Paul Krugman, Laureate of the Sveriges Riksban...Image via Wikipedia

The government stepped in to bail out the banks. The government stepped in with a stimulus bill. But the government did not step in to create about five million jobs. That third part is the missing part of the zigsaw puzzle. The Great Recession has not been fed the Tennessee Valley Authorities of these times. It has been for the government to dream up the jobs of tomorrow and bring them home. And I am not talking cutting edge stuff that perhaps is best left to the visionaries and the qualified in the private sector, although even there, it can be argued, bold would be beautiful. Perhaps this is just the time for a Manhattan Project for the environment, or to take a man/human to the environmental moon.

The first stimulus bill was a little misguided. It was too small, the tax cuts were unnecessary. Too much of it went to just paying people unemployment and salaries until the economy went back to normal. That normal has not happened. Because this is not 2001 or 1992 or 1980. This is more like the FDR times. It is a great crisis that can be steered to create a better future than ever before existed. This is a time for big, bold action still.

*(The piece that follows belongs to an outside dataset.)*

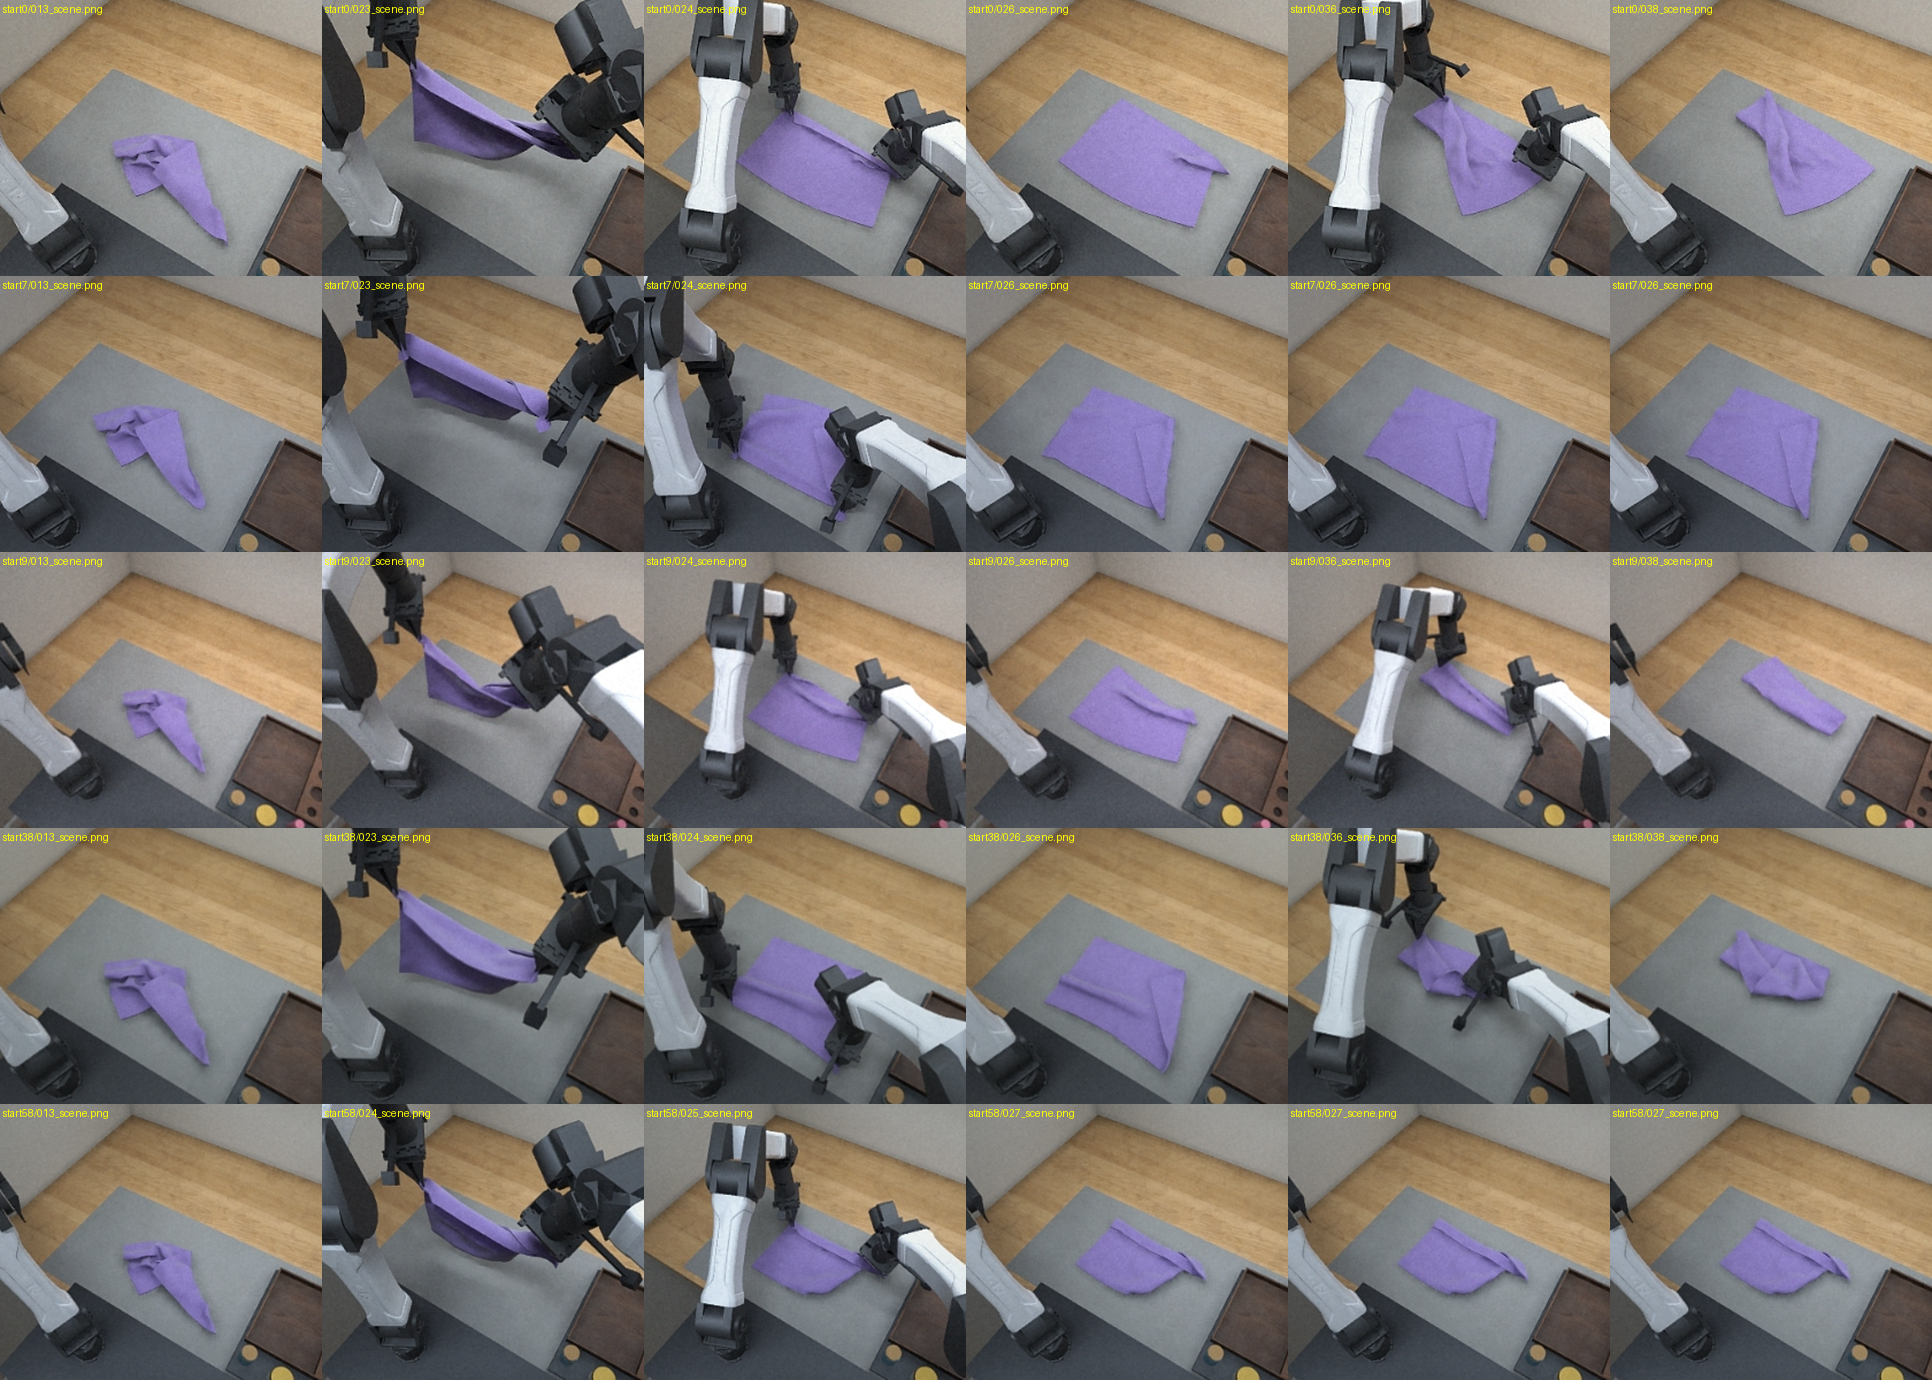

Band aid solutions will not work. And caving into GOP fervor to go back in time will fare even worse. The electorate has to be saved from itself. The electorate has to be relentlessly educated to do the right thing in November.

What are the options?

Some say a second stimulus is a fiscal non event. It is not happening. I am not so sure.

The Fed has not exercised all the monetary options available. Paul Krugman seems to suggest that. And I agree. Letting inflation go up a little so it becomes expensive for the private sector to sit on the near two trillion dollars it is sitting on would be a great idea.

The president has to engage in vision talk. He has to start talking like he is the nation's CEO, which he is. You engage the leaders of all segments of the private sector in brainstorming sessions. You let them help you think in terms of the jobs, companies and industries of tomorrow. And you give a series of speeches. You are not proposing to spend. It is not about money. It is about making speeches to prop up private sector confidence. It is about pumping vision. Where there is no vision, the people shall perish. This is as important as fiscal and monetary moves, and the most in command of the top guy. And it does not cost money.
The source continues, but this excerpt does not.